Anonymous Leaks Secret New York Times Correspondences That Reveal Reporters' Shocking Competence
Anonymous declared war on the New York Times this week, launching "OpNYT" on Wednesday. Unlike most actions by the crippled hacktivist collective these days, their attack on the Times doesn't just consist of writing boring, unreadable manifestos (though there is a lot of that). Anonymous has leaked 'secret' correspondences between New York Times reporters and Anonymous members, meant to expose the Times' "incompetence." Unfortunately for Anonymous, the documents reveal the exact opposite.
Last night, Anonymous fameball Barrett Brown promised on Twitter that Anonymous would "release correspondence with NYT showing incompetence on [national security] reporting." The correspondences were published soon after on the hacker document-sharing site Pastebin under the heading "The Secret History of the New York Times's National Security Failure."
But anyone looking for evidence of anything other than journalists doing their job will be sorely disappointed. The leak amounts to Anonymous whining that the Times has not breathlessly hyped all of the groups' crackpot schemes and conspiracy theories.
One correspondence from 2011 consists of an Anonymous representative tipping off a Times reporter about the hack of the security firm HBGary, and the leak of a huge cache of their emails. The reporter responds:
"I told [redacted] that I don't think this is an NYT story right now, but that I want to try and do something longer on all of this in the next week or two."

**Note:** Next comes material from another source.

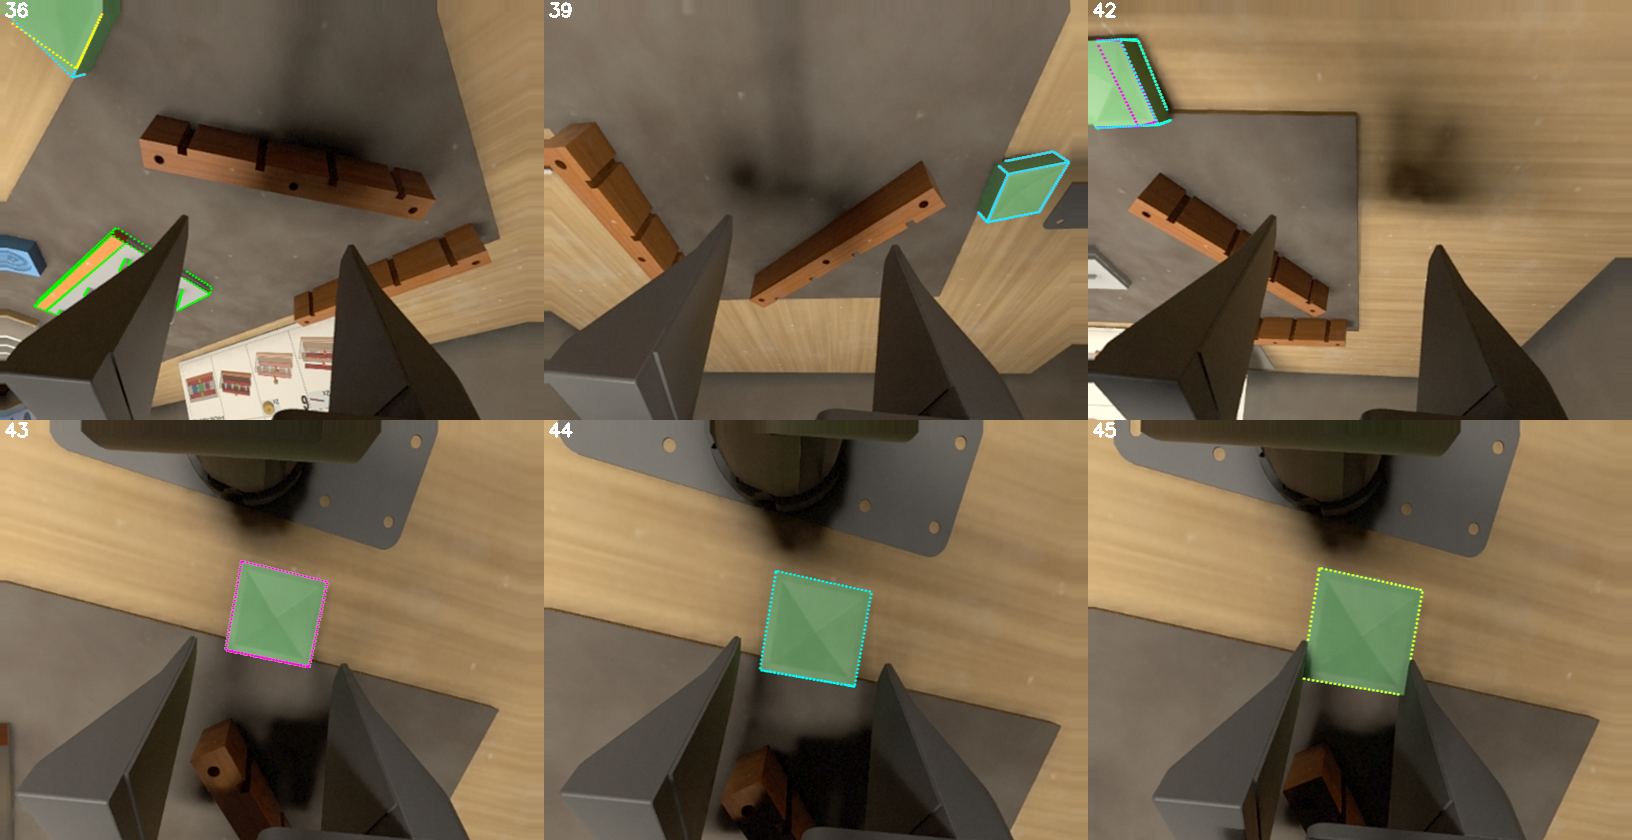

The Times eventually did publish an in-depth article about the HBGary hack and revelations that the firm had proposed a plan to disrupt Wikileaks. But that was not enough for whoever wrote the press release accompanying yesterday's leak. They complain that the Times didn't see "fit to cover" every single boring detail in the leaked email cache.
The second supposedly incriminating leaked correspondence actually reveals how full of shit Anonymous is. It's a long chat with a Times reporter during this year's fake "Operation Cartel." If you remember, OpCartel was a campaign against Mexico's notorious Zetas drug cartel, supposedly launched in retaliation for the Zetas kidnapping an Anonymous member. There was never any proof that the kidnapping occurred, and the Zetas conveniently "released" their prisoner before the operation even started. This was the "Canadian girlfriend" of Anonymous campaigns.
In the leaked chat, the reporter asks, "What evidence have you seen that the kidnap really happened?"
"None," responded the Anonymous rep. "Nor would I have expected to as we have no intention of providing a chance that the person could be identified."
The reporter continues to press the Anon for even a shred of evidence:
[redacted]: I'm going to ask a stupid question.
If no one has any evidence a person was kidnapped, how do you know a person was kidnapped?
5:29 PM me: I'm relying on the account of someone I've known and worked with in the past and whom I believe to be telling the truth based on the nature of her responses as well as other details I can't go into due to the present situation
5:30 PM Obviously if I were functioning as a journalist, that wouldn't be sufficient. But in this case...
5:31 PM We already have journalists looking too fucking closely into who the person is, including a review of Mexican records, and as such we're very reluctant to assist them in finding out more.
[redacted]: But a responsible journalist won't run the name.
So what difference does it make?
5:32 PM me: If you take a few minutes to think about the process by which such a name would come up and the nature of the situation in Mexico, and concede that mistakes occur in journalism, you can probably guess.
Good job, New York Times, for not running with this particularly unbelievable Anonymous fairytale.
All signs point to OpNYT being a stunt by Barrett Brown, the former Anonymous spokesperson who recently scored a six-figure deal for a book about Anonymous. Brown reappears whenever there's an opportunity for free publicity, and has recently appeared in the press stoking the overblown hysteria over the Trapwire surveillance system that appeared in some leaked Wikileaks emails earlier this month. The press release announcing OpNYT was written in the same insufferable prose as Brown's—The Times is described as "a filthy, poorly-composed whore." And Brown was the press' main point of contact during both the HBGary hack and Operation Cartel; I'd bet he was the Anonymous representative in at least one of those correspondences.
OpNYT is another reminder of Anonymous' sad decline: the once-feared hacktivist group reduced to a brand stamped on a huckster's latest package of premium bullshit.